Other studies have analyzed the hematologic prognostic markers based on recent insights on cancer-immune system interactions. The NLR, PLR, and RDW were tested in several types of metastatic tumors, as well as in different brain tumors. Starzer et al.[23] addressed the role of systemic inflammation on cancer progression. In their retrospective analysis with more than one thousand patients, lower NLR, PLR, and MLR were associated with longer OS in patients with BM. Mitsuya et al.[6] used the cutoff of NLR > 5 with promising results in a retrospective analysis with 105 BM patients. Cacho-Diaz et al.[24] applied the NLR cutoff > 4.5, with significant correlation with mortality in those patients as well. Both studies have included only patients with uncontrolled primary cancer and high systemic inflammation. Some authors hypothesized that the involvement of the brain, as a critical and sensitive organ, is the main trigger of the systemic inflammation process that might influence the OS. Marini et al.[25] studied predictive factors on OS in patients with glioblastoma—a primary brain cancer with very low risk of distant metastasis. In this study, the NLR > 4 cutoff was significantly related to worse OS in multivariate analysis, similar to other studies with BM.
Our study has several limitations that should be considered when interpreting the results. First, the study included patients with BM from different primary tumors; this was not included as a covariate in our models, given the limited sample size of the cohort. Second, our analyses did not consider the varying doses of corticosteroids that patients received, although this may have had effects on hematologic parameters. Third, we only included patients without any prior treatment for BM (radiotherapy/radiosurgery, immunotherapy etc.). While this was done to reduce treatment confounding effects, we recognize it limits the external validity of the study and favors the proof of concept. However, our study has a representative sample of patients with cancer and BM, and proposes an accessible test for treatment decision making in patients with BMs.

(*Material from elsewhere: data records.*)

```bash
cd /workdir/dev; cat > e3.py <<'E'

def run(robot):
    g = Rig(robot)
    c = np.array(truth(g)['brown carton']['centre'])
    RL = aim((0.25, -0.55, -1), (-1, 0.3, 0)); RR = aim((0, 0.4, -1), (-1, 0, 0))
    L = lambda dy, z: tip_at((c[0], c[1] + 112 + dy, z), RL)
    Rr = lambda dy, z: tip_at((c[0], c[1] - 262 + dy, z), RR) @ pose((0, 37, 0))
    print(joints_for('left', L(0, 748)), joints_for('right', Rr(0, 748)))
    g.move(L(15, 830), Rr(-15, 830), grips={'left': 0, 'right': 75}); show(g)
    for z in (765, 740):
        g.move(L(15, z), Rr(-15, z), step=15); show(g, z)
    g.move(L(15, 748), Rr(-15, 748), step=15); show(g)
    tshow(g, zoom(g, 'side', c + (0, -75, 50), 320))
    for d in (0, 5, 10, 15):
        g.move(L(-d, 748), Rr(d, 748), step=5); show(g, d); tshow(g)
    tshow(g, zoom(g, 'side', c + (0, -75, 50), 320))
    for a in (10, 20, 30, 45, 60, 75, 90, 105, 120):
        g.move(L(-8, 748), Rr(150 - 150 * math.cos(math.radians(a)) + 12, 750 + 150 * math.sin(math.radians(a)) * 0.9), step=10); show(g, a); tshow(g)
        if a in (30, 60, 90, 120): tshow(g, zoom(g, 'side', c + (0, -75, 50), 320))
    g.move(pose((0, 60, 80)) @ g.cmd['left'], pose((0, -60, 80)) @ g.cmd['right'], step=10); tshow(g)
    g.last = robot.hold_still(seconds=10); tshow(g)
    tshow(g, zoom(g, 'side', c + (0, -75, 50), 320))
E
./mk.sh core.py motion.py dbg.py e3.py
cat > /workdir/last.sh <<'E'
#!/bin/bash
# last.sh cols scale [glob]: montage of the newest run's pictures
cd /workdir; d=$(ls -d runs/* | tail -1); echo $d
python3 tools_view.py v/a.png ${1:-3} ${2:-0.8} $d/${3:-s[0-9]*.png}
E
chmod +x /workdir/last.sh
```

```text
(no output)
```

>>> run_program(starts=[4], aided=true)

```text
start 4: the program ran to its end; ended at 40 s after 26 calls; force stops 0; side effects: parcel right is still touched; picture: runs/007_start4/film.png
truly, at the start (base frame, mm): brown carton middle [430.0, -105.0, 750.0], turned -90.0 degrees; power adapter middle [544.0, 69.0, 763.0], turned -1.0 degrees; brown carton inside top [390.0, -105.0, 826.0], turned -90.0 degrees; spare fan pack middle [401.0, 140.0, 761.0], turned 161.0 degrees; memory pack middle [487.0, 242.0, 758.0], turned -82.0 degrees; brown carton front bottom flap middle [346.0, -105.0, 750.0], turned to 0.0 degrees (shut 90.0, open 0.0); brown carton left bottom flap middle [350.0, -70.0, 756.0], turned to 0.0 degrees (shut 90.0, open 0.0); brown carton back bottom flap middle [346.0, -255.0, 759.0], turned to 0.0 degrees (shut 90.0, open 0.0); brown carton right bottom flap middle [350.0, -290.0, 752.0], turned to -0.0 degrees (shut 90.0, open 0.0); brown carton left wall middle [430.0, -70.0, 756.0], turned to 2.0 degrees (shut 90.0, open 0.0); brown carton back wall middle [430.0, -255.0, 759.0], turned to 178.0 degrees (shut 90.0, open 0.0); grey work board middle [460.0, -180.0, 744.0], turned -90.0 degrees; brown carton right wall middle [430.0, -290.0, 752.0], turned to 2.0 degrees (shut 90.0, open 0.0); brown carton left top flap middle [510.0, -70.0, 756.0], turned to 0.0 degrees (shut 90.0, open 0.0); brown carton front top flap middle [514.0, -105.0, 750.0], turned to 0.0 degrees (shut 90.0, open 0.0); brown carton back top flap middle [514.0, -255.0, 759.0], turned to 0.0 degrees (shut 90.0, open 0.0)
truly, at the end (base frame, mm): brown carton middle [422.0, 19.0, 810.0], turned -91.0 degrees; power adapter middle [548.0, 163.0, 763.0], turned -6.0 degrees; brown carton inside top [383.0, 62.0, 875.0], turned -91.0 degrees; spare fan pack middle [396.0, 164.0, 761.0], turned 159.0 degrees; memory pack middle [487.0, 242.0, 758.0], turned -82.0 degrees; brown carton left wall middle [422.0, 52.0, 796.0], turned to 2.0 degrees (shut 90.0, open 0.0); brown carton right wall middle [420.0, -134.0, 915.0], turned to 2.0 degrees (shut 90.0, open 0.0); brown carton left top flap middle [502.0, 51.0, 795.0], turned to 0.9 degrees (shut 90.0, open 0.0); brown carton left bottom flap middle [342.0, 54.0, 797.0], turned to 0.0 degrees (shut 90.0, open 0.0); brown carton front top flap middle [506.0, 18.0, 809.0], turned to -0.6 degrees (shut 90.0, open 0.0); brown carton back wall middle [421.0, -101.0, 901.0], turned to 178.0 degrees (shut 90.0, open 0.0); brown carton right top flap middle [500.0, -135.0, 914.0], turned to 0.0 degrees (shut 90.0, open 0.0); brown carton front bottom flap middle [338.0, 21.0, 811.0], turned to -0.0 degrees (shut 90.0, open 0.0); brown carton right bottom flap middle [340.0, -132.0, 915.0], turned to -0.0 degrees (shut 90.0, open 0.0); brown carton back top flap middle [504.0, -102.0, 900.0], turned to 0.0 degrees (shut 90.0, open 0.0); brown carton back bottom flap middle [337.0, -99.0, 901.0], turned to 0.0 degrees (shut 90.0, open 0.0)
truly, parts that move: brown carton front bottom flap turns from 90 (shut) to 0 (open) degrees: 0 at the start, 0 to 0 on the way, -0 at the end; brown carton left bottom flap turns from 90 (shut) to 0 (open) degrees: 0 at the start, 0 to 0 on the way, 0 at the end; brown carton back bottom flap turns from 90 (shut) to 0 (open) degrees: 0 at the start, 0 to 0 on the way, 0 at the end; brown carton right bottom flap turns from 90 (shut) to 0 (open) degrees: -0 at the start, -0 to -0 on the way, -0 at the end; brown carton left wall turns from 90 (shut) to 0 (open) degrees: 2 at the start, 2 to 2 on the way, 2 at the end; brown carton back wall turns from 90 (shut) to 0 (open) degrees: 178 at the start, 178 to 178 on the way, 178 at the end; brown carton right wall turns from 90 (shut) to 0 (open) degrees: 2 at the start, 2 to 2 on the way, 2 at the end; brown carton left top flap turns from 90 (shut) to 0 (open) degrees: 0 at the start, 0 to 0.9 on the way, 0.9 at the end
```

In conclusion, our analyses demonstrated that the preoperative NLR is associated with 1-year survival outcomes after surgery for BM, and may be an important predictor of survival, irrespective of primary cancer site. These findings further support the trend of considering serum inflammatory markers in oncologic treatment decisions. Given the complexity of this disease and its burden on patients, clinicians are tasked with carefully formulating robust treatment plans. Although additional validation studies are warranted, we believe the low cost and accessibility of accessing the NLR distribution rates favors its utility as a prognostic aide when making decisions for the management of BM. Future studies should continue to explore and validate the use of other biomarkers as prognostic factors in metastatic diseases.